Francis prayed for the peace of Easter to bring comfort to the people of the eastern regions of Ukraine.
For the American continent, he invoked the joy of the resurrection for all those experiencing difficult political and economic situations.
Underlining the situations in Venezuela and Nicaragua, he asked the Lord to “grant that all those with political responsibilities may work to end social injustices, abuses and acts of violence, and take the concrete steps needed to heal divisions and offer the population the help they need.”
Let there be an end to the arms race and to the “troubling spread of weaponry,” he added.
“Before the many sufferings of our time, may the Lord of life not find us cold and indifferent. May he make us builders of bridges, not walls,” Francis stated.
He added: “May the Risen Christ, who flung open the doors of the tomb, open our hearts to the needs of the disadvantaged, the vulnerable, the poor, the unemployed, the marginalized, and all those who knock at our door in search of bread, refuge, and the recognition of their dignity.”
“Today the Church renews the proclamation made by the first disciples: ‘Jesus is risen!’ And from mouth to mouth, from heart to heart, there resounds a call to praise: ‘Alleluia, Alleluia!’” he rejoiced.
Quoting from Christus vivit, his recently-published apostolic exhortation on young people, the pope said “Christ is alive and he wants you to be alive! He is in you, he is with you and he never abandons you.”
“However far you may wander, he is always there, the Risen One. He calls you and he waits for your to return to him and start over again.”
At the end of the blessing, Pope Francis expressed his sorrow for several bombings which took place in churches and hotels in Sri Lanka Sunday morning. More than 100 people were killed and hundreds injured in explosions at three luxury hotels and three churches.
St. Anthony’s Shrine in Colombo and St. Sebastian’s Catholic parish in Negombo were targeted, as well as the evangelical Zion Church in Batticaolo.
Francis entrusted to the Lord those who have died and been wounded, and all who are suffering because of the attack: “I wish to express my affectionate closeness to the Christian community, struck while it was gathered in prayer, and to all the victims of such cruel violence,” he said.
The pope wished all those gathered in St. Peter’s Square, and all those participating via radio or television, a happy Easter, noting that it was on Easter Sunday 70 years ago that a pope spoke for the first time on television.
Venerable Pope Pius XII addressed the viewers of French TV, “underlining how the eyes of the Successor of Peter and the faithful could also meet through a new means of communication,” he said.

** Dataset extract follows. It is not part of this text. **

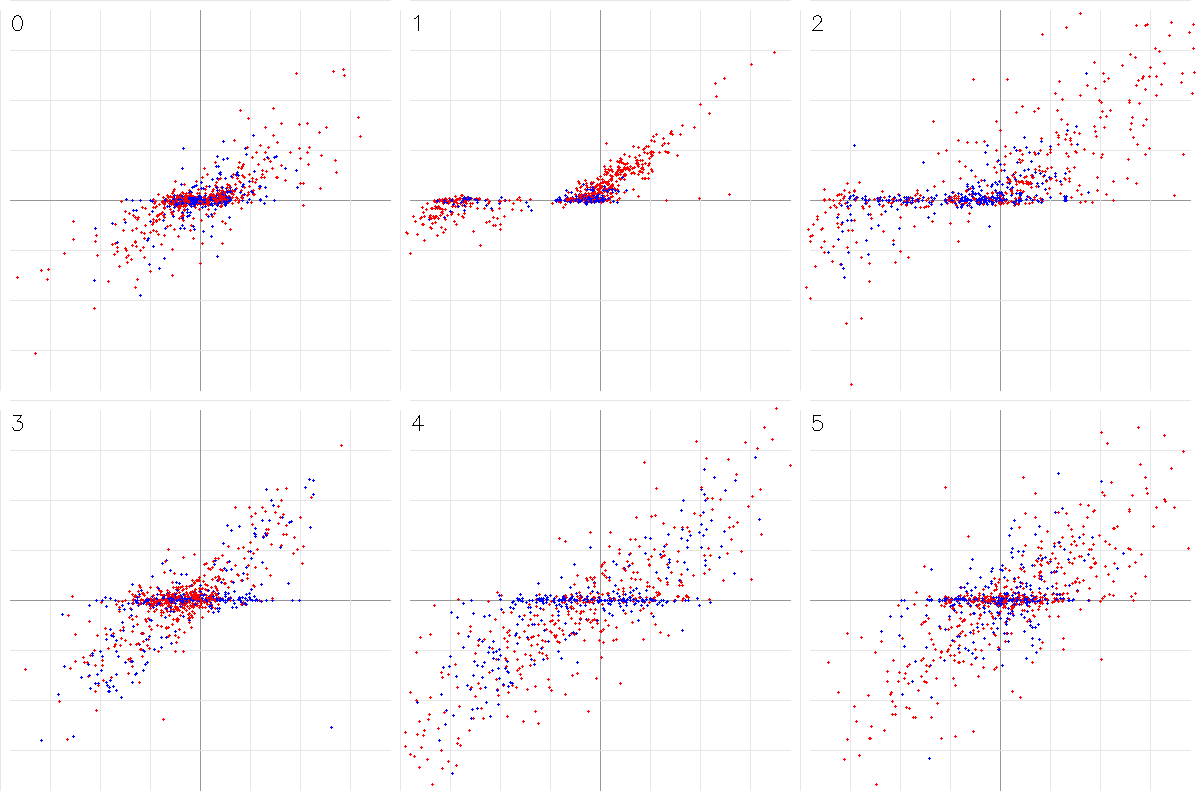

“This occasion offers me the opportunity to encourage Christian communities to use all the tools that the technique makes available to announce the good news of the risen Christ.”
Francis also thanked the donors of the flowers in St. Peter’s Basilica and Square, which came from the Netherlands and Slovenia.
“Enlightened by the light of Easter, we carry the scent of the Risen Christ into the solitude, into the misery, into the suffering of so many of our brothers, reversing the stone of indifference,” he concluded.
A plenary indulgence, or the remittance of temporal punishment due to sins which have already been forgiven, is granted to those who participate in the Urbi et Orbi blessing in person or through radio, television, or the internet.
The usual conditions for a plenary indulgence must be met: the individual must be in the state of grace and have complete detachment from sin. The person must also pray for the pope's intentions and sacramentally confess their sins and receive Communion up to about twenty days before or after the indulgenced act.